By Madeline Faber
Every neighborhood in Memphis and Shelby County has the right to be free from the negative effects of vacant, abandoned and blighted properties. That’s the battle cry of the Memphis Blight Elimination Charter, a 23-page pledge that will steer policy and programs dedicated to blight eradication.
At the charter’s unveiling on March 17, 150 development and civic leaders joined to usher in the next chapter of Memphis’ fight against blight.
At the event, Shelby County Trustee David Lenoir called blight a cancer in the community, saying one blighted building is capable of dragging down the value of a neighboring property by 10 percent.
But an abandoned property doesn’t just damage tax rolls. Its consequences are unsafe living conditions, crime, environmental damage, repelled private investment and a pattern of neglect.
“Unfortunately, without some larger coordinating framework to guide and inform these actions, we end up doing a good job of treating the symptoms without addressing the deeper sources of the illness,” added Shelby County Mayor Mark Luttrell.
Among those deeply embedded sources is a “blight culture” that has come to accept dilapidation as another part of Memphis’ landscape.
With the charter, Memphis leaders are striking that belief. Coordination, collaboration and accountability will be the best tools in uprooting blight and its causes.
Same Language
A document can’t repair the decades of economic decline, crime and poverty linked to Memphis’ blight epidemic, but it does unite the fragmented efforts of the past decade in bringing about policy and cultural changes.

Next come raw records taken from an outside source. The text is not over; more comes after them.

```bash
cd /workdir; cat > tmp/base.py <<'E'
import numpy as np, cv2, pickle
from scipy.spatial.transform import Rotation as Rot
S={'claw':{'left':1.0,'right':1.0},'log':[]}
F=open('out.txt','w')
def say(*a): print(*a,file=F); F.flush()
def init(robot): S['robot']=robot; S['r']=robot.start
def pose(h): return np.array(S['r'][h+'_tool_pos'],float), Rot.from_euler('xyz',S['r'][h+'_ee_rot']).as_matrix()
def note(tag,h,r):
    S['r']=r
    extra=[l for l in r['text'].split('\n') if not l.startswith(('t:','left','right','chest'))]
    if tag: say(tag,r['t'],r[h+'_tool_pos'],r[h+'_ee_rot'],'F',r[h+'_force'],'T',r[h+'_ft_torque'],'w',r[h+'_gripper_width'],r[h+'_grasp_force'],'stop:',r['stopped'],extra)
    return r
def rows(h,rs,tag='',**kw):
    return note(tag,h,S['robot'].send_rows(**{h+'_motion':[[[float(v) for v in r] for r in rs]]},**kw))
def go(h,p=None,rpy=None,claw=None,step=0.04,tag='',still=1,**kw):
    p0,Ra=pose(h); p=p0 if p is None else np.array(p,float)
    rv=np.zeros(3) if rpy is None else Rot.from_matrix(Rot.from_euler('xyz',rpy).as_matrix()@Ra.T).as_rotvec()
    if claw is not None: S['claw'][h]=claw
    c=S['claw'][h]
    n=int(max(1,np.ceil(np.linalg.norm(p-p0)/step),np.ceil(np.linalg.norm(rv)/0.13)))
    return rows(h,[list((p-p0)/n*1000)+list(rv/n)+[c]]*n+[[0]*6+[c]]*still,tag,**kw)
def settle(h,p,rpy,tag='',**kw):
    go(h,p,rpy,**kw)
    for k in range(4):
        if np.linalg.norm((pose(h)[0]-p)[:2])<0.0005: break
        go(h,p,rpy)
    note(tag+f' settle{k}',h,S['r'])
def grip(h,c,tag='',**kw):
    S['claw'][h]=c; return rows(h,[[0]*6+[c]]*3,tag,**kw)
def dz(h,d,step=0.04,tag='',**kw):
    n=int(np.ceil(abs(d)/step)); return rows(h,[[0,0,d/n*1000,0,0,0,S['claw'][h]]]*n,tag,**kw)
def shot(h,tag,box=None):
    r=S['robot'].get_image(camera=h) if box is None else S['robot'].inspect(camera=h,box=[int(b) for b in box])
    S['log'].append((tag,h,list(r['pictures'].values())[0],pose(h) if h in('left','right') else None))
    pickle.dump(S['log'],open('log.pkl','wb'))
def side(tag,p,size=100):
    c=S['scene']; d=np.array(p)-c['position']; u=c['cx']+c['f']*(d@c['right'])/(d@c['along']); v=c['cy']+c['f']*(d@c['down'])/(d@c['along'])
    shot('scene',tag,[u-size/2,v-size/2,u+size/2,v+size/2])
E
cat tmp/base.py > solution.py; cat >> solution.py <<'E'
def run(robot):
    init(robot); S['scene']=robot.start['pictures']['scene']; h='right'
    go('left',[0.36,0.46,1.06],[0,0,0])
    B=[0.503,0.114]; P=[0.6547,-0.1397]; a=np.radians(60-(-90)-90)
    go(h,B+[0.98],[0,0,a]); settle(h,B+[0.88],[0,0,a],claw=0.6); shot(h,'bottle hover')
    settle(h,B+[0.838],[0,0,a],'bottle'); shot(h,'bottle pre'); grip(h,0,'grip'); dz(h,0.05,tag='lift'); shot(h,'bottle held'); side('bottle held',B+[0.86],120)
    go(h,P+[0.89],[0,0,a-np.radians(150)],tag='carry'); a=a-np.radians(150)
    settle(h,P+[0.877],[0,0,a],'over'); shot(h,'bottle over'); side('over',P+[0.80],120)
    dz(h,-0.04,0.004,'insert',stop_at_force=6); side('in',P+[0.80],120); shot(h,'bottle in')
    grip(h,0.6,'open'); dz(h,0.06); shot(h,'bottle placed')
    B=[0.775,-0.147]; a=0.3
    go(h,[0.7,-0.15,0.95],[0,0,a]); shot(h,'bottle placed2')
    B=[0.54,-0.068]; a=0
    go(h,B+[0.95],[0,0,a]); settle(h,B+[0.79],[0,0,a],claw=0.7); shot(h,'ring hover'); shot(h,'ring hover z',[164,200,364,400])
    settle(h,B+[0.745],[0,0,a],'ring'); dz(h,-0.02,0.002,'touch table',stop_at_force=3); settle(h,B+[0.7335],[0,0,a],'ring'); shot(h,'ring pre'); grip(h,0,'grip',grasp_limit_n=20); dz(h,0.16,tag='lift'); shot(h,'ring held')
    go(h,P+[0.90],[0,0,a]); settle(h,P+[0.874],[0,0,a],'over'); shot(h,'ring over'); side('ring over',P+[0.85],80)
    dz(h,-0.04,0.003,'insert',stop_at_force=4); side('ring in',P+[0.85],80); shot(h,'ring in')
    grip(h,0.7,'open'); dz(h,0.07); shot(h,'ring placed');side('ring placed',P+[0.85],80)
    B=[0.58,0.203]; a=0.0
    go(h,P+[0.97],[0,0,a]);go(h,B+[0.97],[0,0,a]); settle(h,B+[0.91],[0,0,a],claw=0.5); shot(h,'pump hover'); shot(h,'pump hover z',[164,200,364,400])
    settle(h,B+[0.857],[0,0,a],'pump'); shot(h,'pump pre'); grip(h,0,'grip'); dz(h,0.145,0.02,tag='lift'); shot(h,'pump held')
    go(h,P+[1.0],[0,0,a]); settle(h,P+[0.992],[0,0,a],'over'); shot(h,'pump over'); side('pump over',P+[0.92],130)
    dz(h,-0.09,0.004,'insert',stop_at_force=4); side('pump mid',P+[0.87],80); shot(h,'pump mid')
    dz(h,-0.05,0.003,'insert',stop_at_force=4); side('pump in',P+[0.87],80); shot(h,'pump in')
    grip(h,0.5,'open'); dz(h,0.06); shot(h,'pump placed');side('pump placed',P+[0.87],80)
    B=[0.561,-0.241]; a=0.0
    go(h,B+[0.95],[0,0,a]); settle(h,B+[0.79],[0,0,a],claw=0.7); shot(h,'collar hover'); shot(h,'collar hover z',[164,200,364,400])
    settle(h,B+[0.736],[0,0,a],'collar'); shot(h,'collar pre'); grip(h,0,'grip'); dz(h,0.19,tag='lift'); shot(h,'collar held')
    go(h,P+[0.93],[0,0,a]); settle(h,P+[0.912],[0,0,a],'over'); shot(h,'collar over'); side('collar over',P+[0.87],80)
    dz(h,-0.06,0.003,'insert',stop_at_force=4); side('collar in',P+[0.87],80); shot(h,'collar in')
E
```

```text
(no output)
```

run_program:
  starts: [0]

“The charter is significant because it gives us a framework where we can speak the same language,” said Paul Young, who was appointed in January as director of the city of Memphis Division of Housing and Community Development.
Over the past year and a half, Young and more than 30 other leaders worked with national blight abatement experts to design the charter. In the process, individuals from Memphis’ top civic and development groups broke down silos and set the framework for a course of action.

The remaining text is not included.